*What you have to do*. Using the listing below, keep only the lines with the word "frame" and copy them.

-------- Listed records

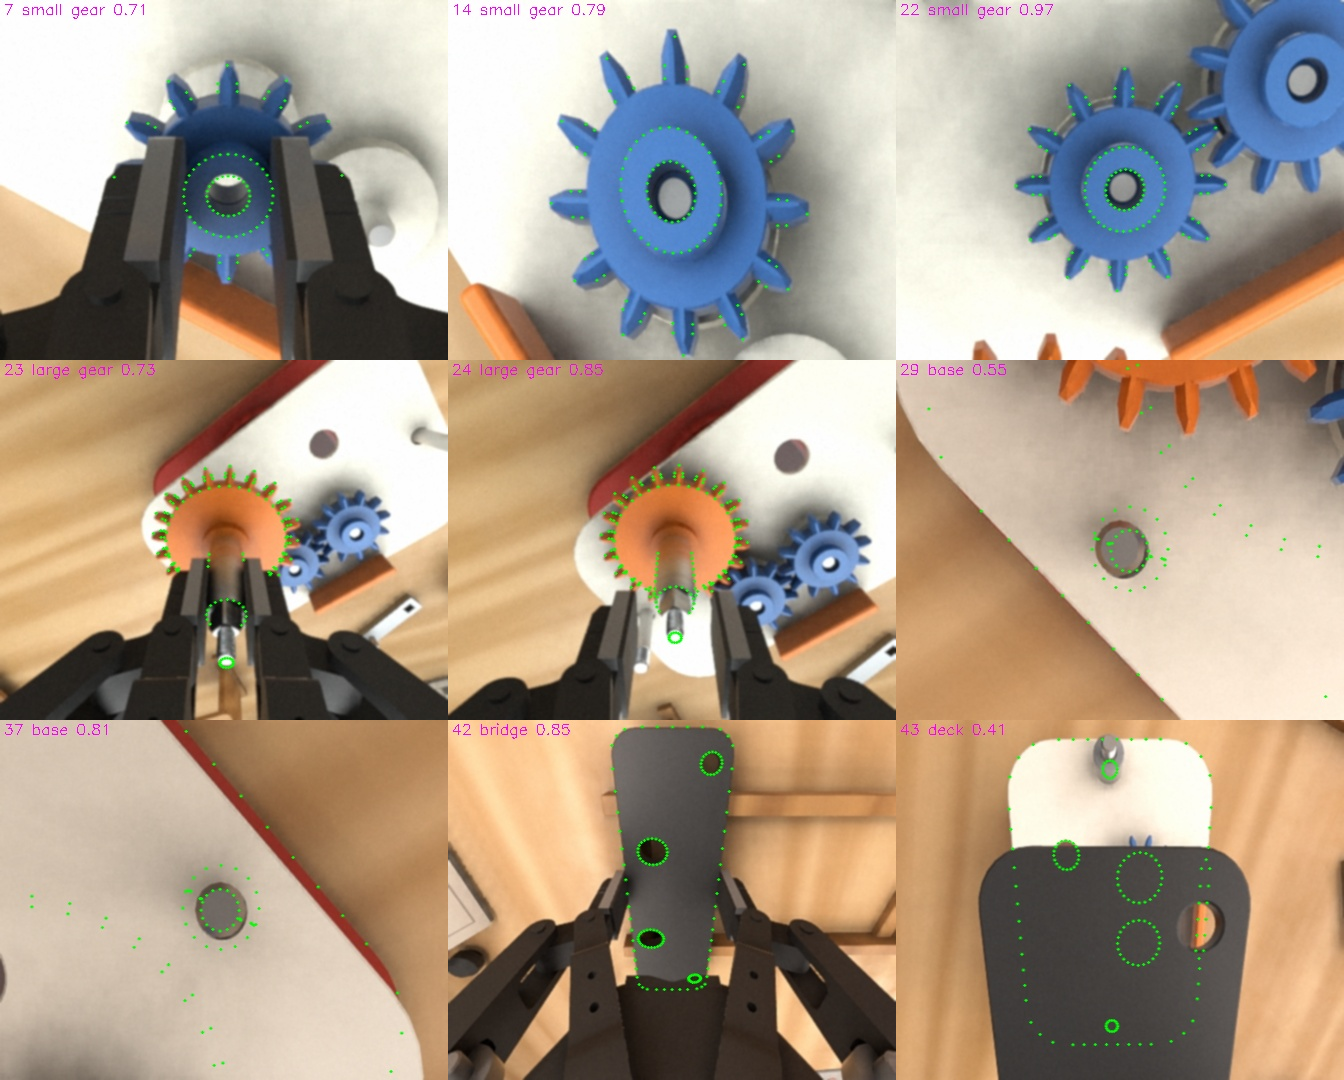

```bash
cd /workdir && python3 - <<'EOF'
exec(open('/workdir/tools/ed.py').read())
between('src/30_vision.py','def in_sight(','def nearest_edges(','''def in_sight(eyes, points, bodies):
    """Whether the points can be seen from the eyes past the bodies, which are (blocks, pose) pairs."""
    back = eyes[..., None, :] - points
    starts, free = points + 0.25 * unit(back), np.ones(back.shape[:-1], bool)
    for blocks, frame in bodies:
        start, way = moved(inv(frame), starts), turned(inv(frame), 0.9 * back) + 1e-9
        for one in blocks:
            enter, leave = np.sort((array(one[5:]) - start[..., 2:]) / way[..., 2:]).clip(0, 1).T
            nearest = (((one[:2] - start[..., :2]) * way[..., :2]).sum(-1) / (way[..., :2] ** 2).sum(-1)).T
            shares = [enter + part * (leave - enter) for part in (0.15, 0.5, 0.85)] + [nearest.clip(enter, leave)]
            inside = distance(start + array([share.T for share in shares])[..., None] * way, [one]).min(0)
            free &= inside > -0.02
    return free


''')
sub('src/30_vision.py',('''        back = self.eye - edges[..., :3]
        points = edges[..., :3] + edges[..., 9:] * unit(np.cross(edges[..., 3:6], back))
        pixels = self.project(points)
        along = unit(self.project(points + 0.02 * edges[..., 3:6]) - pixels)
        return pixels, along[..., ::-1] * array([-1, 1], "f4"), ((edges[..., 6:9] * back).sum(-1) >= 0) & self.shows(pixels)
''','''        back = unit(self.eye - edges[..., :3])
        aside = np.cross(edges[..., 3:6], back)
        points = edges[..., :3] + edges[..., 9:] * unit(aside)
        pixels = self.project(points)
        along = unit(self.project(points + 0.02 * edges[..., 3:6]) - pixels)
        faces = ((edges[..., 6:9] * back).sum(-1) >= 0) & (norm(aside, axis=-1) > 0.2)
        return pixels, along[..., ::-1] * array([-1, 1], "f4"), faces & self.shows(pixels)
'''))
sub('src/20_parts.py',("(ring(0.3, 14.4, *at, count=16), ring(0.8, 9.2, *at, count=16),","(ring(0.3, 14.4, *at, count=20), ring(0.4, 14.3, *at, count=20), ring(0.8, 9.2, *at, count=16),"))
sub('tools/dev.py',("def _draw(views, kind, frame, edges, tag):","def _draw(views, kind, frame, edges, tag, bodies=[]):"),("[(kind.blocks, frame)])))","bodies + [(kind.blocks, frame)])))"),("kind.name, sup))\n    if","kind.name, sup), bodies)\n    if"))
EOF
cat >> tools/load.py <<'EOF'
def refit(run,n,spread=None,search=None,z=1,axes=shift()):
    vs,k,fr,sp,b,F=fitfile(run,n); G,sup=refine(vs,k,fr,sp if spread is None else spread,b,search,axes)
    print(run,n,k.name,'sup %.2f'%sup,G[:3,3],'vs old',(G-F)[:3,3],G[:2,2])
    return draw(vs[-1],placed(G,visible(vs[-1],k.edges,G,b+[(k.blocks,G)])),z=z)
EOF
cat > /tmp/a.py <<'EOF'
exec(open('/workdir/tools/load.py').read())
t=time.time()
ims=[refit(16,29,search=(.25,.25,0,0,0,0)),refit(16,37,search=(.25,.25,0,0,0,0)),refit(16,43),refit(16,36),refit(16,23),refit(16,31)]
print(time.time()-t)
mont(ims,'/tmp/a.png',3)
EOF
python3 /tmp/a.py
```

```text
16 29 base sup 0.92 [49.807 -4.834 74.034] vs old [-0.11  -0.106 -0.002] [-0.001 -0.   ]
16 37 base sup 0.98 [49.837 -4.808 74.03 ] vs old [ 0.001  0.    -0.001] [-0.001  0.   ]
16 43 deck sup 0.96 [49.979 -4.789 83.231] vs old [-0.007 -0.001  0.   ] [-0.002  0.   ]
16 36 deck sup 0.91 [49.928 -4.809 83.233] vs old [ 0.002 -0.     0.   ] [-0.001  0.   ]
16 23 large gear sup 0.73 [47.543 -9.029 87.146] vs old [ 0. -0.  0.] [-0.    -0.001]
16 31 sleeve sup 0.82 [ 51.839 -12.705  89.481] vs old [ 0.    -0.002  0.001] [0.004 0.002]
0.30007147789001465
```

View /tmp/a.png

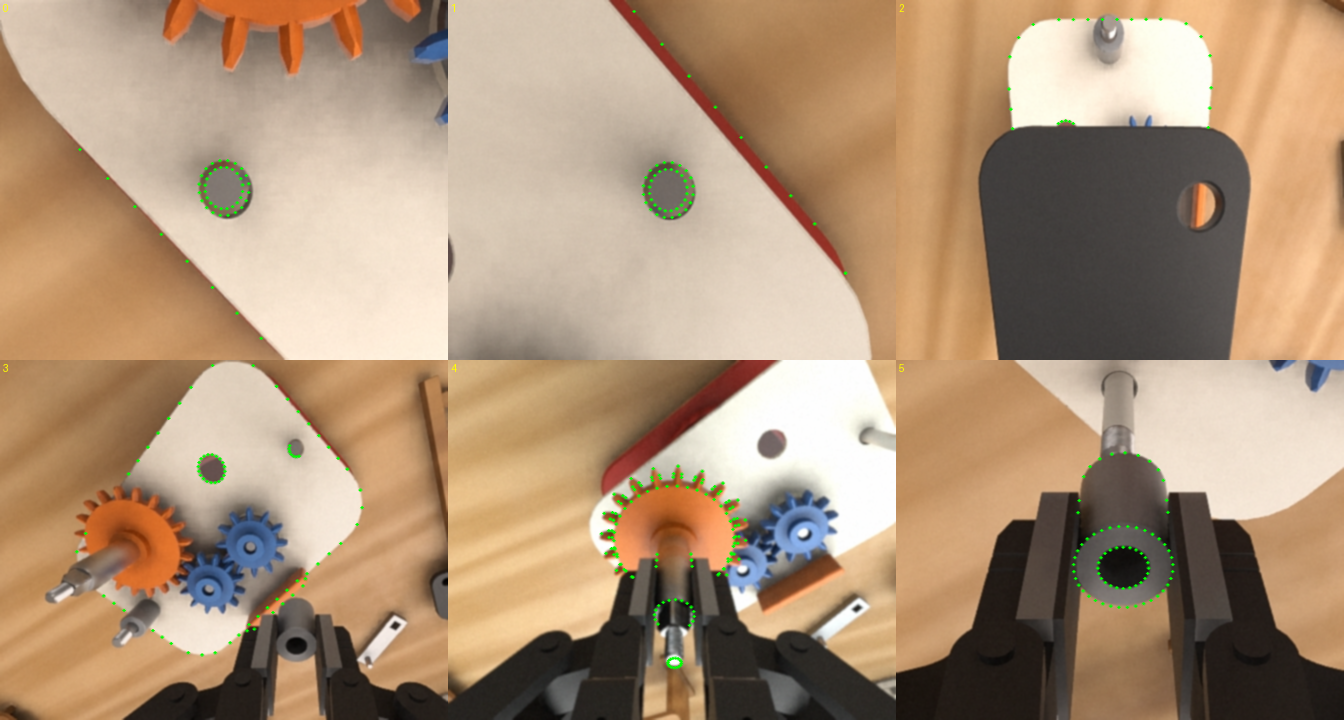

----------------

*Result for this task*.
    for blocks, frame in bodies:
        start, way = moved(inv(frame), starts), turned(inv(frame), 0.9 * back) + 1e-9
sub('tools/dev.py',("def _draw(views, kind, frame, edges, tag):","def _draw(views, kind, frame, edges, tag, bodies=[]):"),("[(kind.blocks, frame)])))","bodies + [(kind.blocks, frame)])))"),("kind.name, sup))\n    if","kind.name, sup), bodies)\n    if"))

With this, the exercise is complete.